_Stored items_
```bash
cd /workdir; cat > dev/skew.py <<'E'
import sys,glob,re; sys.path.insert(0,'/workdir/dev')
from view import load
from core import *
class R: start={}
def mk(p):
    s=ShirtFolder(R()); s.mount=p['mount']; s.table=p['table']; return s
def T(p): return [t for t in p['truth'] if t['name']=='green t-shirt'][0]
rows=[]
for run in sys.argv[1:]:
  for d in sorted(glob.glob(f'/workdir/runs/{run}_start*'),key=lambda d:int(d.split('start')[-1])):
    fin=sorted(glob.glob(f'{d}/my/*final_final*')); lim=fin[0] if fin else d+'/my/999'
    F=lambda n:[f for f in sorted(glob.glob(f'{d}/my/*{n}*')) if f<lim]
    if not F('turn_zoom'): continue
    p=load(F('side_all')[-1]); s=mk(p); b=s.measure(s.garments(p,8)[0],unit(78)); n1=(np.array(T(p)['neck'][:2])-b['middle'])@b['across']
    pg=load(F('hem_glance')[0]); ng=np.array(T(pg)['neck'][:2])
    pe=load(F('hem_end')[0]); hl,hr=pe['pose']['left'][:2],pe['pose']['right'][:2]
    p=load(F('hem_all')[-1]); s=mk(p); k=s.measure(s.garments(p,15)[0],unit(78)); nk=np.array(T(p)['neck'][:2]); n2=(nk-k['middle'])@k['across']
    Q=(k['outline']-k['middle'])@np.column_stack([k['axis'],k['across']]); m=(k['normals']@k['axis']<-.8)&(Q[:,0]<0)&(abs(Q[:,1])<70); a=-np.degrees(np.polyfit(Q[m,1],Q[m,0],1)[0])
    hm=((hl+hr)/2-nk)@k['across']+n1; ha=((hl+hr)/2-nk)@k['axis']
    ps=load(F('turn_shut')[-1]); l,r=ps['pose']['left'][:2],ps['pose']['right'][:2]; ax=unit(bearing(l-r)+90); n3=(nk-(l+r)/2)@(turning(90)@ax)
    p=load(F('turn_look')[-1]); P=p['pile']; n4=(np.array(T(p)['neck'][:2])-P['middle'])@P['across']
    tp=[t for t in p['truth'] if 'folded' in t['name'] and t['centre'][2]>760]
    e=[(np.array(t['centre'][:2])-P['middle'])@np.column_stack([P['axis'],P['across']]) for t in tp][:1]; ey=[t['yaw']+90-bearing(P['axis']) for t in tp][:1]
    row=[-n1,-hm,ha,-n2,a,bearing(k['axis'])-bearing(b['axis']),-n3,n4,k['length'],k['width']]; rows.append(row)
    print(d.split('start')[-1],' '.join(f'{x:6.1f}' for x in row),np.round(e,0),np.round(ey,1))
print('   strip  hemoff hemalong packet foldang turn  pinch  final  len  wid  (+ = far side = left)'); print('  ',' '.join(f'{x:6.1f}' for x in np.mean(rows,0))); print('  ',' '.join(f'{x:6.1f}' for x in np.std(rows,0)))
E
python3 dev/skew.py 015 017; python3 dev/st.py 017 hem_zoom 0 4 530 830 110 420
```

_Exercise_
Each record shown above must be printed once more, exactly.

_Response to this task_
```bash
cd /workdir; cat > dev/skew.py <<'E'
import sys,glob,re; sys.path.insert(0,'/workdir/dev')
from view import load
from core import *
class R: start={}
def mk(p):
    s=ShirtFolder(R()); s.mount=p['mount']; s.table=p['table']; return s
def T(p): return [t for t in p['truth'] if t['name']=='green t-shirt'][0]
rows=[]
for run in sys.argv[1:]:
  for d in sorted(glob.glob(f'/workdir/runs/{run}_start*'),key=lambda d:int(d.split('start')[-1])):
    fin=sorted(glob.glob(f'{d}/my/*final_final*')); lim=fin[0] if fin else d+'/my/999'
    F=lambda n:[f for f in sorted(glob.glob(f'{d}/my/*{n}*')) if f<lim]
    if not F('turn_zoom'): continue
    p=load(F('side_all')[-1]); s=mk(p); b=s.measure(s.garments(p,8)[0],unit(78)); n1=(np.array(T(p)['neck'][:2])-b['middle'])@b['across']
    pg=load(F('hem_glance')[0]); ng=np.array(T(pg)['neck'][:2])
    pe=load(F('hem_end')[0]); hl,hr=pe['pose']['left'][:2],pe['pose']['right'][:2]
    p=load(F('hem_all')[-1]); s=mk(p); k=s.measure(s.garments(p,15)[0],unit(78)); nk=np.array(T(p)['neck'][:2]); n2=(nk-k['middle'])@k['across']
    Q=(k['outline']-k['middle'])@np.column_stack([k['axis'],k['across']]); m=(k['normals']@k['axis']<-.8)&(Q[:,0]<0)&(abs(Q[:,1])<70); a=-np.degrees(np.polyfit(Q[m,1],Q[m,0],1)[0])
    hm=((hl+hr)/2-nk)@k['across']+n1; ha=((hl+hr)/2-nk)@k['axis']
    ps=load(F('turn_shut')[-1]); l,r=ps['pose']['left'][:2],ps['pose']['right'][:2]; ax=unit(bearing(l-r)+90); n3=(nk-(l+r)/2)@(turning(90)@ax)
    p=load(F('turn_look')[-1]); P=p['pile']; n4=(np.array(T(p)['neck'][:2])-P['middle'])@P['across']
    tp=[t for t in p['truth'] if 'folded' in t['name'] and t['centre'][2]>760]
    e=[(np.array(t['centre'][:2])-P['middle'])@np.column_stack([P['axis'],P['across']]) for t in tp][:1]; ey=[t['yaw']+90-bearing(P['axis']) for t in tp][:1]
    row=[-n1,-hm,ha,-n2,a,bearing(k['axis'])-bearing(b['axis']),-n3,n4,k['length'],k['width']]; rows.append(row)
    print(d.split('start')[-1],' '.join(f'{x:6.1f}' for x in row),np.round(e,0),np.round(ey,1))
print('   strip  hemoff hemalong packet foldang turn  pinch  final  len  wid  (+ = far side = left)'); print('  ',' '.join(f'{x:6.1f}' for x in np.mean(rows,0))); print('  ',' '.join(f'{x:6.1f}' for x in np.std(rows,0)))
E
python3 dev/skew.py 015 017; python3 dev/st.py 017 hem_zoom 0 4 530 830 110 420
```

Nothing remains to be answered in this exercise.